There’s a quiet revolution taking place in MLS soccer. While racism prevails towards players of color in the Euro leagues—Mario Balotelli threatened to kill anyone that threw a banana at him in response to the frequent monkey chants he endures in Spain, for example—African-American and other players of African descent in the MLS are thriving. Here, in the heart of nonsoccer nation, a whopping fifty-one percent of MLS’s players are minorities. This is the fifth consecutive year in which the MLS has set a record in the racial diversity of its players. The MLS also has the largest percentage of international players in league history at 48 percent.

 

 

“Nah, man, overseas you hear about racism and things like that, but overall, it’s been pretty good in my two years here,” says Sarkodie. “We don’t experience that here. The fans are really supportive. I mean, just on this team, we have 10 black players.”

 

Off the field, these players are viewed, not as outsiders but as celebrated pros, forging their own images of Americanness, embodying the same swagger as seasoned ballers in the NFL or NBA. They are just as hip-hop as Carmelo Anthony or LeBron James, rockin’ Gucci, Balenciaga and Givenchy with aplomb, their feet Q-Tipped with Christian Louboutin spiked sneaks and retro Jordan IIIs and IVs. They travel in style, with Louis Vuitton duffle bags, bumpin’ Nas and Jay via Beats By Dre’s. They are the newfangled young, gifted and black footballers that ball so hard… well, you know the rest. Mostly, though, these cats carry themselves as if they were as big of a deal as everyone who is anyone in professional sports. But the harsh reality remains: they just aren’t making the same paper as their counterparts in other major sports.

 

Right now, the average annual salary is just about $150,000, which is pocket change compared to the $770,000 in the NFL, $2.4 million in the NHL, $3.1 million with the MLB and $5.2 million in the NBA. That kind of disparity is a f*ckin’ problem.

 

"While our first-year salaries aren't commensurate with the other sports, if you look at where our salaries are now, a lot of players are making substantial money," says MLS Executive Vice President Todd Durbin. "You can look at a career in our league and realize that if you are successful, you can have a long lucrative career."

 

Once the salaries rise to more competitive levels and soccer salaries become more lucrative, black kids growing up in inner cities will give higher consideration to pursuing soccer instead of basketball or football. After all, kids don’t just buy into the sport, they buy into the lifestyle. They want to be these athletes.

 

According to Durbin, that’s all part of the master plan.

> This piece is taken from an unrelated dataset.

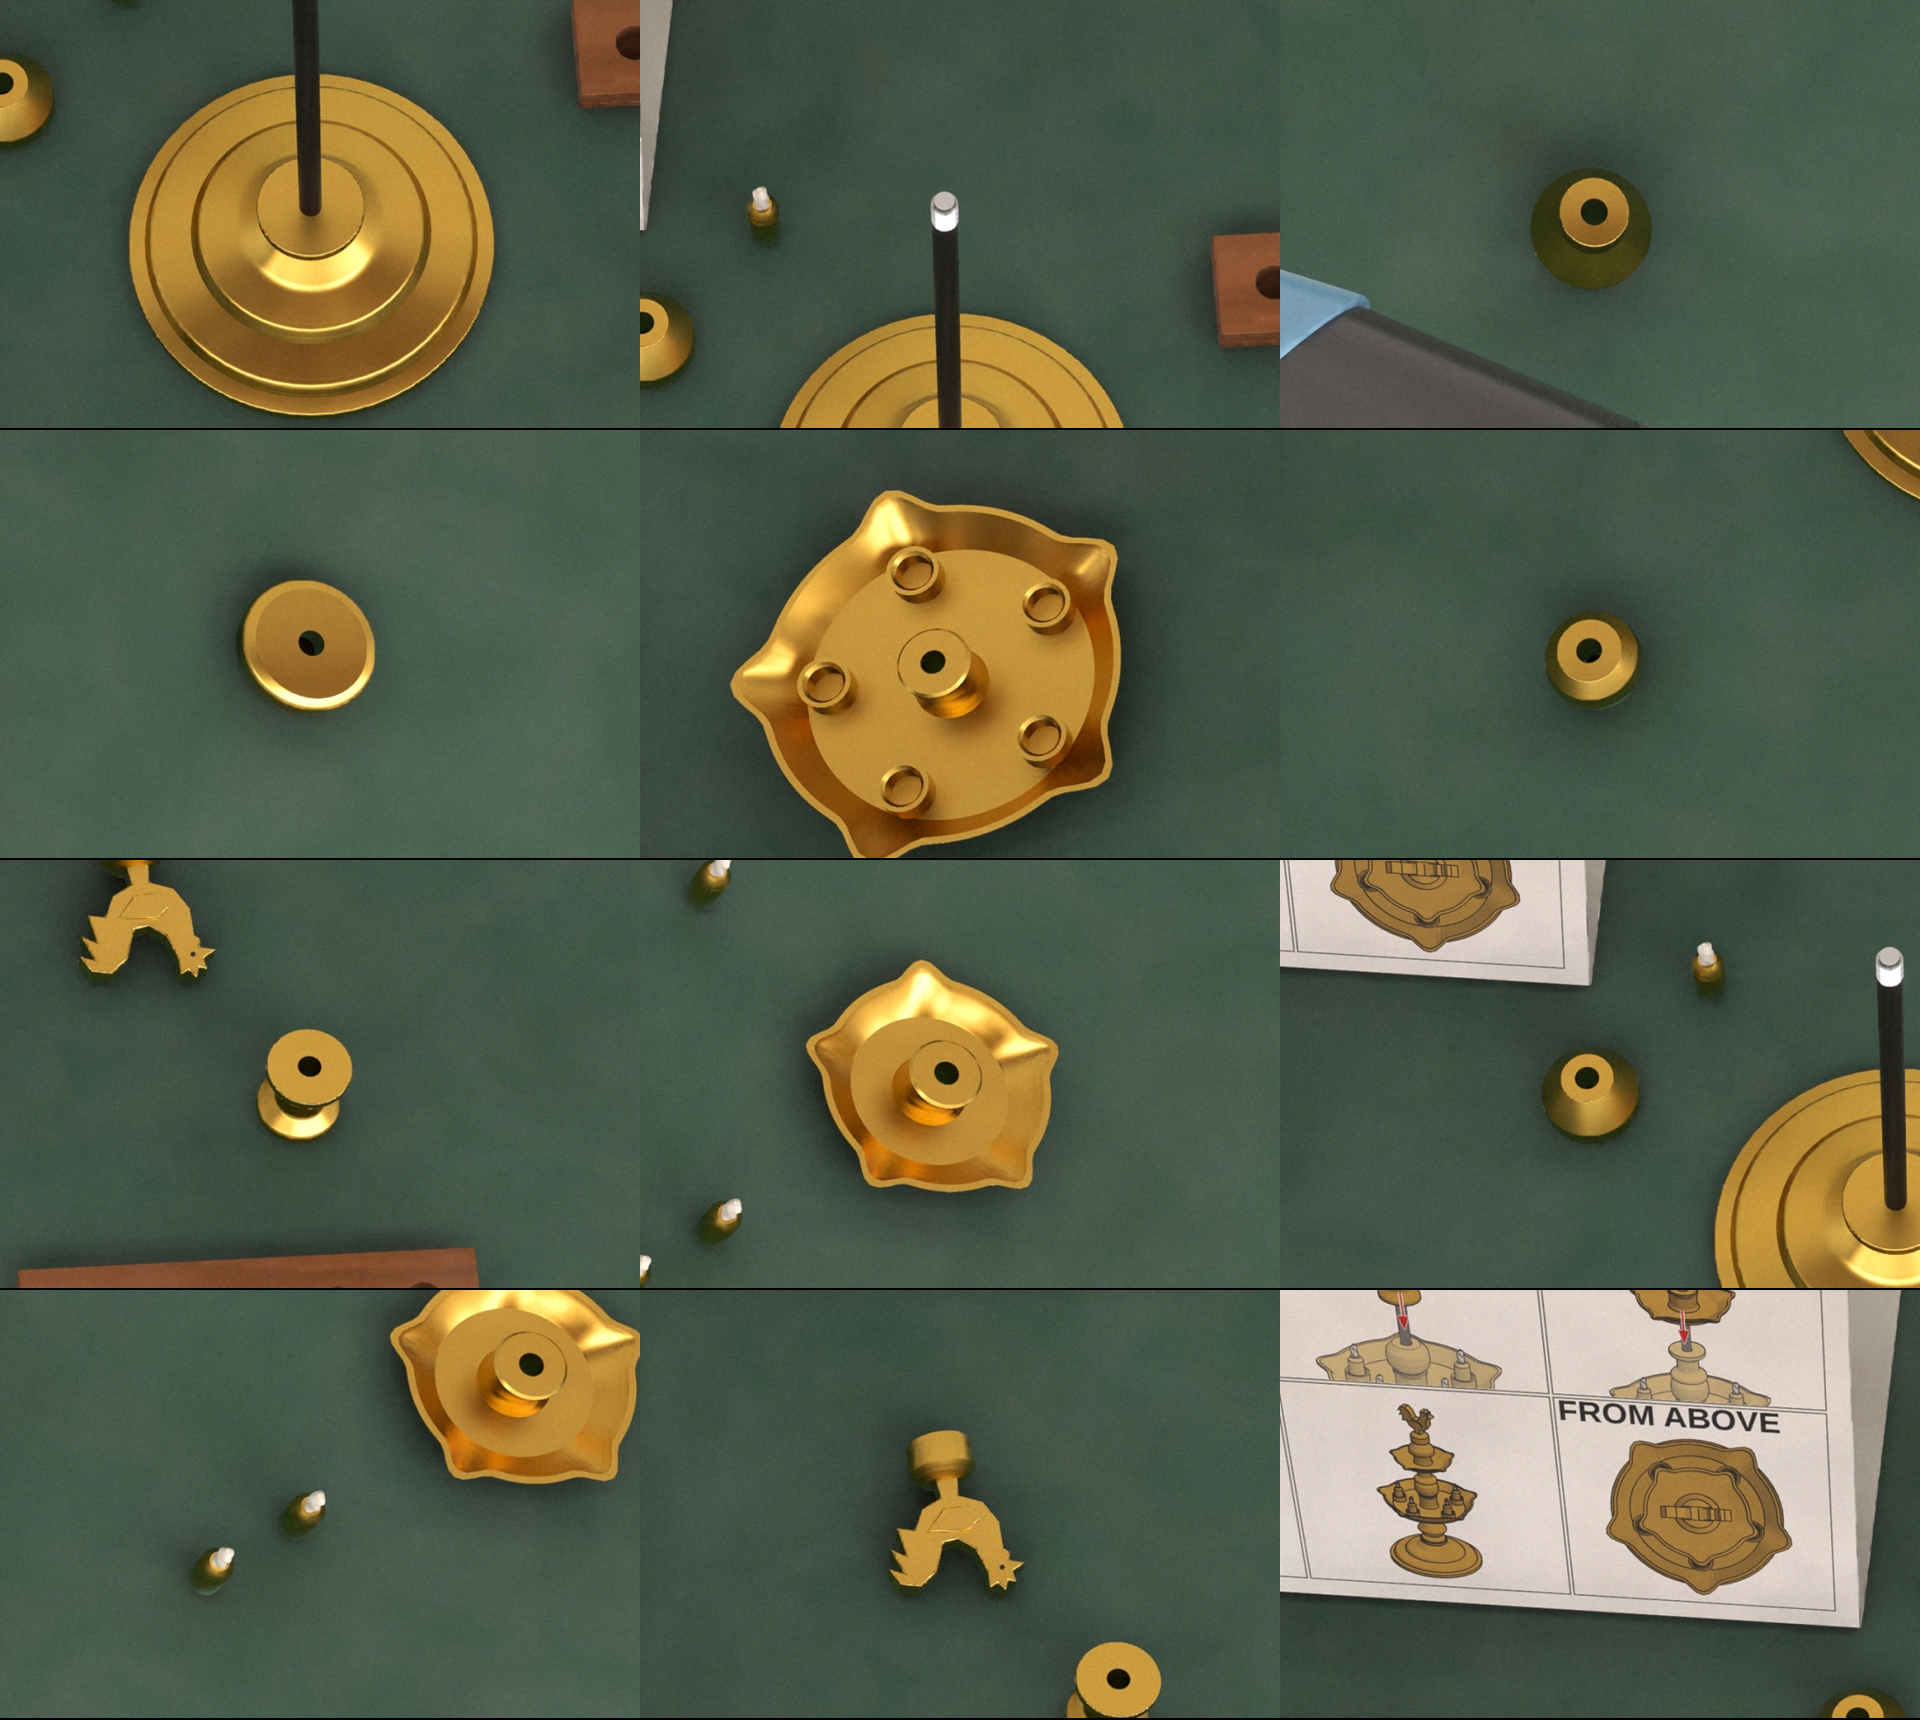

He believes that the MLS will be where it needs to be in two decades.

 

"If we continue to have the growth that we've had over the next 16 to 20 years,” says Durbin. “It's entirely realistic to stand shoulder to shoulder with the NFL.”

 

It’s a bold statement to proclaim that the MLS will one day stand on par with the NFL, but let’s look at the actual factual. During the Beckham era, MLS’ regular-season attendance increased from an average of 15,000 in ’06 to an average of 18,000 in ’12. If that trend continues, which it should since ESPN.com reported soccer is the second most popular sport for 18-24 year olds, maybe in three or four more years the average attendance at matches will jump to 21,000. That means that stadiums could have sellout crowds in the next five or six years. Maybe then networks will stop cherry-picking and deliver legitimate league-wide TV coverage. More players will bask in the limelight, get endorsements. These players in turn will draw hordes of new fans through the turnstiles, and garner more attention abroad, stealing the spotlight from perennial powerhouse teams internationally.

 

 

So while “Bend It Like Beckham”made a splash and won a couple titles, he and his brood can go back across the At-lantic because the MLS is in good hands.